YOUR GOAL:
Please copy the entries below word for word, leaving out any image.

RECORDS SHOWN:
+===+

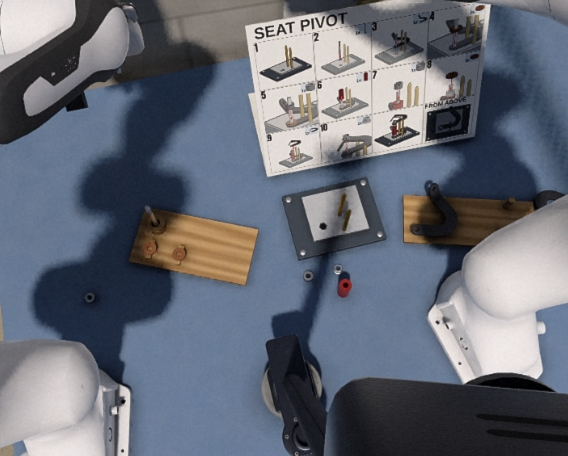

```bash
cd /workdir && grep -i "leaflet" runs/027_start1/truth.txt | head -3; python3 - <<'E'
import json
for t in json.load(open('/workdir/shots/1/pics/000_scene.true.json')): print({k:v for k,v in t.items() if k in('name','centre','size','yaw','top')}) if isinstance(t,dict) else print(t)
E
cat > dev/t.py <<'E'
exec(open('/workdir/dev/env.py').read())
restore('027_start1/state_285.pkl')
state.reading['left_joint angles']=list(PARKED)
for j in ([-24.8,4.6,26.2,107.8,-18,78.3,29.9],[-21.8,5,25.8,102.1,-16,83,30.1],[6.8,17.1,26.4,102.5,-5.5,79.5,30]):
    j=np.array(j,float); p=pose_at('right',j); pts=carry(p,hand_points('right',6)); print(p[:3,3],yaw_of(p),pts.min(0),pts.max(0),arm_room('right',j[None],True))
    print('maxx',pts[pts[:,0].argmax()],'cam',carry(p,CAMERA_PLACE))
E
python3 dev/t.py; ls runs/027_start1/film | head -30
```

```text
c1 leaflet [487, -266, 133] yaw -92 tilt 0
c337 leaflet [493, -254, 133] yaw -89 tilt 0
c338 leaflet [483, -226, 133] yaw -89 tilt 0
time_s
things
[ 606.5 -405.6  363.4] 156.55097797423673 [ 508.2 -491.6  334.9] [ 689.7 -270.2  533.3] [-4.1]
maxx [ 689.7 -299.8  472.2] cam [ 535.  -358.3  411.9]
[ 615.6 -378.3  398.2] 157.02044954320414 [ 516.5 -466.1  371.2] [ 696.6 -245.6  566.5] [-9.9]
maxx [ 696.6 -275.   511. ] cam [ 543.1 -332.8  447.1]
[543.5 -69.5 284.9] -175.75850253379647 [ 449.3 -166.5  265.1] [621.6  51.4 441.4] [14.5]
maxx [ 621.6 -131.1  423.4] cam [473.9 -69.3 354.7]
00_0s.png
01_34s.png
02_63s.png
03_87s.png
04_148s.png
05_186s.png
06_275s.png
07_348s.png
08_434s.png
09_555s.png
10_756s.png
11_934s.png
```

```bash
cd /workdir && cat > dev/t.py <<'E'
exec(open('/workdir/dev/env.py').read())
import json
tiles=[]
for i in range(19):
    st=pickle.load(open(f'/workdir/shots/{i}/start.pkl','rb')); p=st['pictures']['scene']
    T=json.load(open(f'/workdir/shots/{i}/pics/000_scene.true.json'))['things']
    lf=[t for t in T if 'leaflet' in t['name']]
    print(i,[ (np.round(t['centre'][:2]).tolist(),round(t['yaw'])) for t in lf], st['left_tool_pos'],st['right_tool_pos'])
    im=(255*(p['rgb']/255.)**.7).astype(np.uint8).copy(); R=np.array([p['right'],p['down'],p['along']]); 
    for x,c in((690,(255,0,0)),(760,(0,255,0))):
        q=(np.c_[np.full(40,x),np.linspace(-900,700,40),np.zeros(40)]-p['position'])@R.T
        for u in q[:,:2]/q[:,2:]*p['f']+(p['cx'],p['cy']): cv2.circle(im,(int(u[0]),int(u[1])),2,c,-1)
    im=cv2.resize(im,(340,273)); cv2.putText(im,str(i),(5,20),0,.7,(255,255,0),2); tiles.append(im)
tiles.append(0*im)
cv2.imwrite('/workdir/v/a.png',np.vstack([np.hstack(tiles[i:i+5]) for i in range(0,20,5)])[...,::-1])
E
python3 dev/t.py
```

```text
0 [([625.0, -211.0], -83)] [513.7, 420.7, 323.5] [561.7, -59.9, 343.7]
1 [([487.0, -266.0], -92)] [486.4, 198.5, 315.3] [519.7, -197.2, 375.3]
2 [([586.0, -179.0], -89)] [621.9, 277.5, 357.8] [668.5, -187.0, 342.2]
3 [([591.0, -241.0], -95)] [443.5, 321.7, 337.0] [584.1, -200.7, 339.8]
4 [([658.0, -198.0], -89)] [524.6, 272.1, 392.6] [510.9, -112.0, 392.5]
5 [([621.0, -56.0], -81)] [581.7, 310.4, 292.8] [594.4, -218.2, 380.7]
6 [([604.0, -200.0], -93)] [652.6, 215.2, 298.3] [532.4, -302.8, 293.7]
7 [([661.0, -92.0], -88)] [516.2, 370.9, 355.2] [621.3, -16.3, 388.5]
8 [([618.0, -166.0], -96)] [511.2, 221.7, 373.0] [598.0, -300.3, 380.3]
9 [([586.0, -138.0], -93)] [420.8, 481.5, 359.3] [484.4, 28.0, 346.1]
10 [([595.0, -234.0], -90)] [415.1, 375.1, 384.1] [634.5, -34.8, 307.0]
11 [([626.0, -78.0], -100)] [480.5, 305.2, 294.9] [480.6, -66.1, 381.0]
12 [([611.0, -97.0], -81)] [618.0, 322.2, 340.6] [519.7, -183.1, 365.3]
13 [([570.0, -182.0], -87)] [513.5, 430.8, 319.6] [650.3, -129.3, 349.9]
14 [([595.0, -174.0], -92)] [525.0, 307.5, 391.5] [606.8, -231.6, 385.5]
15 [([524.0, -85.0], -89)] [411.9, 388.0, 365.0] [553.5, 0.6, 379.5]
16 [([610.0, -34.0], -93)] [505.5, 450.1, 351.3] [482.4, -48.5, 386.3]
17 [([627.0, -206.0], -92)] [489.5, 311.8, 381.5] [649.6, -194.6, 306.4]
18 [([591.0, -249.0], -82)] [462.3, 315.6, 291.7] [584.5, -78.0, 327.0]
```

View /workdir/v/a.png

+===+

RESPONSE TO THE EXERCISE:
```bash
cd /workdir && grep -i "leaflet" runs/027_start1/truth.txt | head -3; python3 - <<'E'
import json
for t in json.load(open('/workdir/shots/1/pics/000_scene.true.json')): print({k:v for k,v in t.items() if k in('name','centre','size','yaw','top')}) if isinstance(t,dict) else print(t)
E
cat > dev/t.py <<'E'
exec(open('/workdir/dev/env.py').read())
restore('027_start1/state_285.pkl')
state.reading['left_joint angles']=list(PARKED)
for j in ([-24.8,4.6,26.2,107.8,-18,78.3,29.9],[-21.8,5,25.8,102.1,-16,83,30.1],[6.8,17.1,26.4,102.5,-5.5,79.5,30]):
    j=np.array(j,float); p=pose_at('right',j); pts=carry(p,hand_points('right',6)); print(p[:3,3],yaw_of(p),pts.min(0),pts.max(0),arm_room('right',j[None],True))
    print('maxx',pts[pts[:,0].argmax()],'cam',carry(p,CAMERA_PLACE))
E
python3 dev/t.py; ls runs/027_start1/film | head -30
```

```text
c1 leaflet [487, -266, 133] yaw -92 tilt 0
c337 leaflet [493, -254, 133] yaw -89 tilt 0
c338 leaflet [483, -226, 133] yaw -89 tilt 0
time_s
things
[ 606.5 -405.6  363.4] 156.55097797423673 [ 508.2 -491.6  334.9] [ 689.7 -270.2  533.3] [-4.1]
maxx [ 689.7 -299.8  472.2] cam [ 535.  -358.3  411.9]
[ 615.6 -378.3  398.2] 157.02044954320414 [ 516.5 -466.1  371.2] [ 696.6 -245.6  566.5] [-9.9]
maxx [ 696.6 -275.   511. ] cam [ 543.1 -332.8  447.1]
[543.5 -69.5 284.9] -175.75850253379647 [ 449.3 -166.5  265.1] [621.6  51.4 441.4] [14.5]
maxx [ 621.6 -131.1  423.4] cam [473.9 -69.3 354.7]
00_0s.png
01_34s.png
02_63s.png
03_87s.png
04_148s.png
05_186s.png
06_275s.png
07_348s.png
08_434s.png
09_555s.png
10_756s.png
11_934s.png
```

```bash
cd /workdir && cat > dev/t.py <<'E'
exec(open('/workdir/dev/env.py').read())
import json
tiles=[]
for i in range(19):
    st=pickle.load(open(f'/workdir/shots/{i}/start.pkl','rb')); p=st['pictures']['scene']
    T=json.load(open(f'/workdir/shots/{i}/pics/000_scene.true.json'))['things']
    lf=[t for t in T if 'leaflet' in t['name']]
    print(i,[ (np.round(t['centre'][:2]).tolist(),round(t['yaw'])) for t in lf], st['left_tool_pos'],st['right_tool_pos'])
    im=(255*(p['rgb']/255.)**.7).astype(np.uint8).copy(); R=np.array([p['right'],p['down'],p['along']]); 
    for x,c in((690,(255,0,0)),(760,(0,255,0))):
        q=(np.c_[np.full(40,x),np.linspace(-900,700,40),np.zeros(40)]-p['position'])@R.T
        for u in q[:,:2]/q[:,2:]*p['f']+(p['cx'],p['cy']): cv2.circle(im,(int(u[0]),int(u[1])),2,c,-1)
    im=cv2.resize(im,(340,273)); cv2.putText(im,str(i),(5,20),0,.7,(255,255,0),2); tiles.append(im)
tiles.append(0*im)
cv2.imwrite('/workdir/v/a.png',np.vstack([np.hstack(tiles[i:i+5]) for i in range(0,20,5)])[...,::-1])
E
python3 dev/t.py
```

```text
0 [([625.0, -211.0], -83)] [513.7, 420.7, 323.5] [561.7, -59.9, 343.7]
1 [([487.0, -266.0], -92)] [486.4, 198.5, 315.3] [519.7, -197.2, 375.3]
2 [([586.0, -179.0], -89)] [621.9, 277.5, 357.8] [668.5, -187.0, 342.2]
3 [([591.0, -241.0], -95)] [443.5, 321.7, 337.0] [584.1, -200.7, 339.8]
4 [([658.0, -198.0], -89)] [524.6, 272.1, 392.6] [510.9, -112.0, 392.5]
5 [([621.0, -56.0], -81)] [581.7, 310.4, 292.8] [594.4, -218.2, 380.7]
6 [([604.0, -200.0], -93)] [652.6, 215.2, 298.3] [532.4, -302.8, 293.7]
7 [([661.0, -92.0], -88)] [516.2, 370.9, 355.2] [621.3, -16.3, 388.5]
8 [([618.0, -166.0], -96)] [511.2, 221.7, 373.0] [598.0, -300.3, 380.3]
9 [([586.0, -138.0], -93)] [420.8, 481.5, 359.3] [484.4, 28.0, 346.1]
10 [([595.0, -234.0], -90)] [415.1, 375.1, 384.1] [634.5, -34.8, 307.0]
11 [([626.0, -78.0], -100)] [480.5, 305.2, 294.9] [480.6, -66.1, 381.0]
12 [([611.0, -97.0], -81)] [618.0, 322.2, 340.6] [519.7, -183.1, 365.3]
13 [([570.0, -182.0], -87)] [513.5, 430.8, 319.6] [650.3, -129.3, 349.9]
14 [([595.0, -174.0], -92)] [525.0, 307.5, 391.5] [606.8, -231.6, 385.5]
15 [([524.0, -85.0], -89)] [411.9, 388.0, 365.0] [553.5, 0.6, 379.5]
16 [([610.0, -34.0], -93)] [505.5, 450.1, 351.3] [482.4, -48.5, 386.3]
17 [([627.0, -206.0], -92)] [489.5, 311.8, 381.5] [649.6, -194.6, 306.4]
18 [([591.0, -249.0], -82)] [462.3, 315.6, 291.7] [584.5, -78.0, 327.0]
```

View /workdir/v/a.png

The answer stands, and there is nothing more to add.